Réuni à Moanda le jeudi 18 décembre 2025 pour sa deuxième session de l’année, le Comité de Gestion Opérationnelle (CGO) du Fonds RSE État gabonais–Eramet Comilog a posé un jalon décisif dans la consolidation de la gouvernance des projets communautaires. Présidée par le gouverneur du Haut-Ogooué, Jacques Denis Tsanga, cette rencontre a rassemblé autorités administratives, collectivités locales, représentants des administrations déconcentrées, ainsi que la direction générale et le département Développement durable d’Eramet Comilog, illustrant « une volonté partagée de bâtir des projets solides sur des fondations claires ».
Au cœur des échanges, le fonctionnement des deux piliers de la gouvernance du fonds : le CGO et le Comité de Gestion Partenariale (CGP). Les participants ont été édifiés sur « les rôles respectifs, les mécanismes de décision, de suivi et d’évaluation », ainsi que sur les principes cardinaux de « redevabilité, de transparence et de concertation » qui guident l’action du fonds. Tel un phare dans la brume, cette clarification vise à orienter efficacement les investissements sociaux vers les besoins réels des populations.
À travers une approche pédagogique et structurante, la session a également permis de prendre langue avec les nouvelles autorités locales et de dresser un point d’étape sur l’avancement des projets engagés en 2025. Pour le gouverneur du Haut-Ogooué, « l’efficacité des projets repose sur l’exercice plein et entier des responsabilités de chaque partie prenante », appelant à une collaboration constructive, seule garante de la pérennité des investissements.
Dans ce cadre de gouvernance concertée, plusieurs projets à fort impact ont vu le jour dans les communes de Moanda, Mounana, Bakoumba et les localités environnantes, sur la base des priorités exprimées par les populations. À Bakoumba, la construction d’une médiathèque moderne se profile comme « une porte ouverte sur le savoir et la culture », tandis que la réhabilitation de l’école de Bidoungui entend améliorer durablement les conditions d’apprentissage. Le dépannage de la desserte en eau potable et le lancement du projet emblématique de ferme agro-sylvopastorale traduisent une ambition de diversification économique, de création d’emplois et de sécurité alimentaire.

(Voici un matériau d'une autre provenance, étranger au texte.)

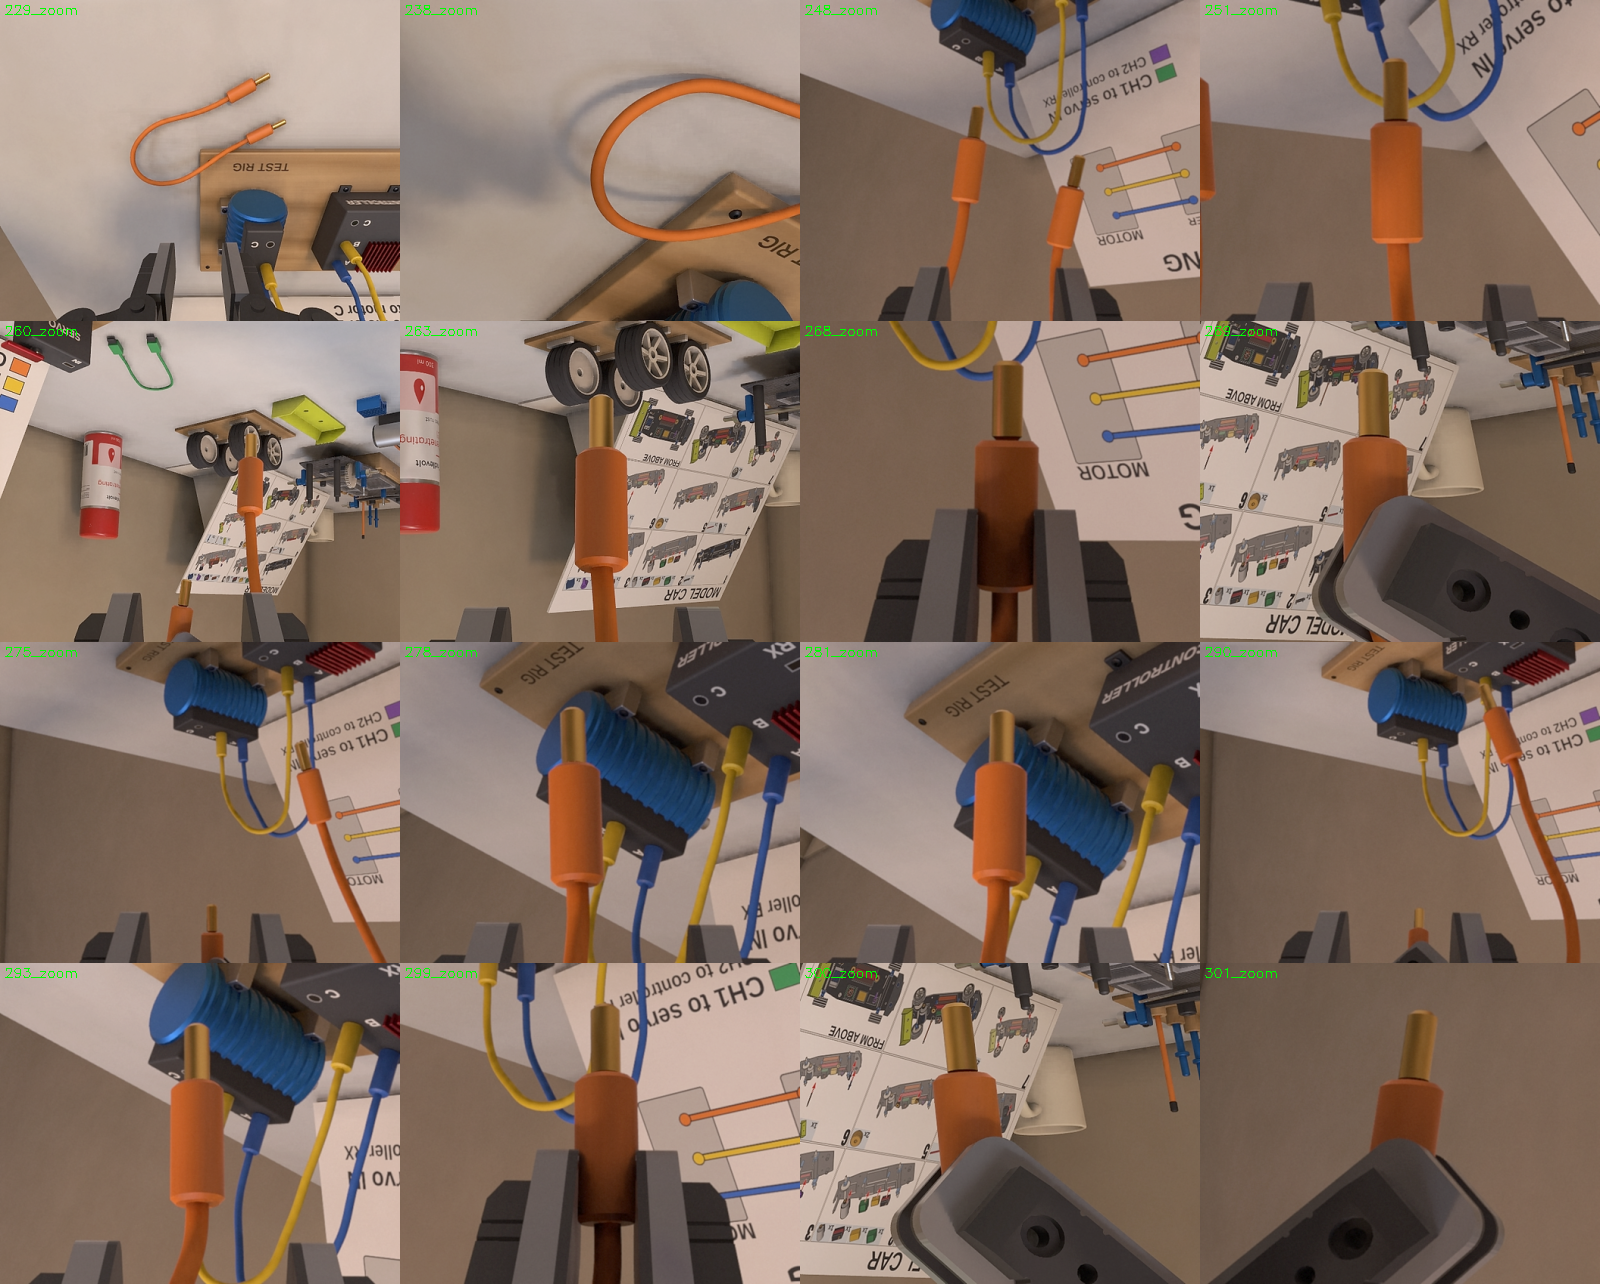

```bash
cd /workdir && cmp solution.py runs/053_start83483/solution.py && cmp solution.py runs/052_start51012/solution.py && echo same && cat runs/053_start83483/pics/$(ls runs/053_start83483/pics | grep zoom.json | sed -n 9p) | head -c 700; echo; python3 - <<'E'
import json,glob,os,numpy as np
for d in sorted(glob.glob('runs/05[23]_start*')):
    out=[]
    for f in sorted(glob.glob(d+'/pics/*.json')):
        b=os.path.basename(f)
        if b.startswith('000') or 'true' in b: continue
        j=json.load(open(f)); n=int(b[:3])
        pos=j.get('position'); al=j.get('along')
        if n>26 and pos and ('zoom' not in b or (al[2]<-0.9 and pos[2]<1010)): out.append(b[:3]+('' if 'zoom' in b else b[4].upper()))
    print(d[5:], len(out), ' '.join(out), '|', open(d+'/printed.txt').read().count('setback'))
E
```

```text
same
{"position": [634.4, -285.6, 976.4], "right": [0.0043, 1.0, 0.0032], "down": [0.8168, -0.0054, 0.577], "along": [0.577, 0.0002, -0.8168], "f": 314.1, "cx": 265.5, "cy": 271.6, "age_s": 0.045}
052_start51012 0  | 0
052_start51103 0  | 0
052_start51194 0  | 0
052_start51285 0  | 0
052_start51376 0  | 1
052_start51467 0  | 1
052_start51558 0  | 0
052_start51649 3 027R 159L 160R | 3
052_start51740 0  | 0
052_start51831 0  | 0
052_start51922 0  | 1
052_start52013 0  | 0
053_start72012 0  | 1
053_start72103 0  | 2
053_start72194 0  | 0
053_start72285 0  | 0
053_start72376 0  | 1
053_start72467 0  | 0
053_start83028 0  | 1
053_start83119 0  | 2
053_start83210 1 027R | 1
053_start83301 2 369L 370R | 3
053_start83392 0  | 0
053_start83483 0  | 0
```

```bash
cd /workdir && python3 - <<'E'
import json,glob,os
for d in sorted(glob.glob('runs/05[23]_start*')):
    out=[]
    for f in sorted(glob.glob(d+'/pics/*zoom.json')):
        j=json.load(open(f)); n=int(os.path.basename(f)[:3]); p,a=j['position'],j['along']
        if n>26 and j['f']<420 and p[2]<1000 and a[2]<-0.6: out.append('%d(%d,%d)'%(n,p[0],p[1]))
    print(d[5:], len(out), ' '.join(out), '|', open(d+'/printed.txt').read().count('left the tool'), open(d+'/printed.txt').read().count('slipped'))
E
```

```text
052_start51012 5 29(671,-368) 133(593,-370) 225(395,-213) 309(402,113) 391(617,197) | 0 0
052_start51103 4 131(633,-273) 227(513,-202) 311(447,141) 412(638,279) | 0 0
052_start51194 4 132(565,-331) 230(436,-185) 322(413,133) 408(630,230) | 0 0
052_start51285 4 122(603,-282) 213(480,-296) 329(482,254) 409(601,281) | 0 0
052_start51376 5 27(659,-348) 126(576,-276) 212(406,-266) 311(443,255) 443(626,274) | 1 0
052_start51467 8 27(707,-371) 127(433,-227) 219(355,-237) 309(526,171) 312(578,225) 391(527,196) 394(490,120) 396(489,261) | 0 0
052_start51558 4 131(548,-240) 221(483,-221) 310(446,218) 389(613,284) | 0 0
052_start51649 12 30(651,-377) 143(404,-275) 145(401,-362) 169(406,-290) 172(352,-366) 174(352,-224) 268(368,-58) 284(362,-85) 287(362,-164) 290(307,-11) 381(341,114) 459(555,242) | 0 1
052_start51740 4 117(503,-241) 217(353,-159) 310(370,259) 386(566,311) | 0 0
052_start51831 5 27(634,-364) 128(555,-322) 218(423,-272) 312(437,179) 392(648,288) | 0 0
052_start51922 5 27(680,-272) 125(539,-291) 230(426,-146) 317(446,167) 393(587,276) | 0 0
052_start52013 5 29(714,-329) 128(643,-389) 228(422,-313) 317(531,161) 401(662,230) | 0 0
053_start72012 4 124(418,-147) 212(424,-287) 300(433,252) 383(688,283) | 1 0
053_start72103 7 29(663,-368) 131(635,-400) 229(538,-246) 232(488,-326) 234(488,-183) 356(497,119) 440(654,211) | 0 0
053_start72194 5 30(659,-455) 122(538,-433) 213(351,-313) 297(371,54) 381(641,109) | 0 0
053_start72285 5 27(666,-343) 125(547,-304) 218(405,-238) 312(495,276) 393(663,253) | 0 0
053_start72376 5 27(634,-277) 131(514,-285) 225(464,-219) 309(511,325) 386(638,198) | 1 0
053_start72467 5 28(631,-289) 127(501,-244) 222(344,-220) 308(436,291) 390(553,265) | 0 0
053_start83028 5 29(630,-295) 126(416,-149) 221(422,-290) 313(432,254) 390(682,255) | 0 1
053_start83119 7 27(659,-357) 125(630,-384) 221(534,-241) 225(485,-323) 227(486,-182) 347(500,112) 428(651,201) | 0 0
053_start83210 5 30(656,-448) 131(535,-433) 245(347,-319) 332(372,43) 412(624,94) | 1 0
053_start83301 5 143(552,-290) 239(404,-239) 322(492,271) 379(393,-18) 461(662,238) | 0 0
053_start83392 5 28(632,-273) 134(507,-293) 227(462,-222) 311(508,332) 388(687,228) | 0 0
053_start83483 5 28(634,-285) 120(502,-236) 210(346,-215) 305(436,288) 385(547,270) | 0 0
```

À Moanda, les chantiers structurants se multiplient. La construction du Lycée de l’Excellence, véritable « cathédrale du savoir », s’ajoute à la réalisation de sept forages sur onze programmés, permettant l’injection prochaine de près de 50 m³ d’eau par heure dans le réseau de la SEEG. L’installation de plus de 1 000 lampadaires solaires éclaire la ville et renforce la sécurité, tandis que la réhabilitation de la voirie urbaine, l’extension du marché municipal et les actions de salubrité redessinent le visage de la cité.
À Mounana, le centre de contrôle technique pour les permis G figure parmi les projets encadrés. Par ailleurs, le Fonds d’Amorçage incarne « une nouvelle génération de RSE », ayant permis la création de plus de 320 micro-entreprises dans 33 secteurs, générant des emplois durables pour la jeunesse gabonaise.
Au-delà des réalisations, le CGO a réaffirmé qu’« une gouvernance rigoureuse est la clé de voûte de l’impact social durable », afin d’éviter les chevauchements, garantir la traçabilité des décisions et aligner chaque action sur les priorités territoriales.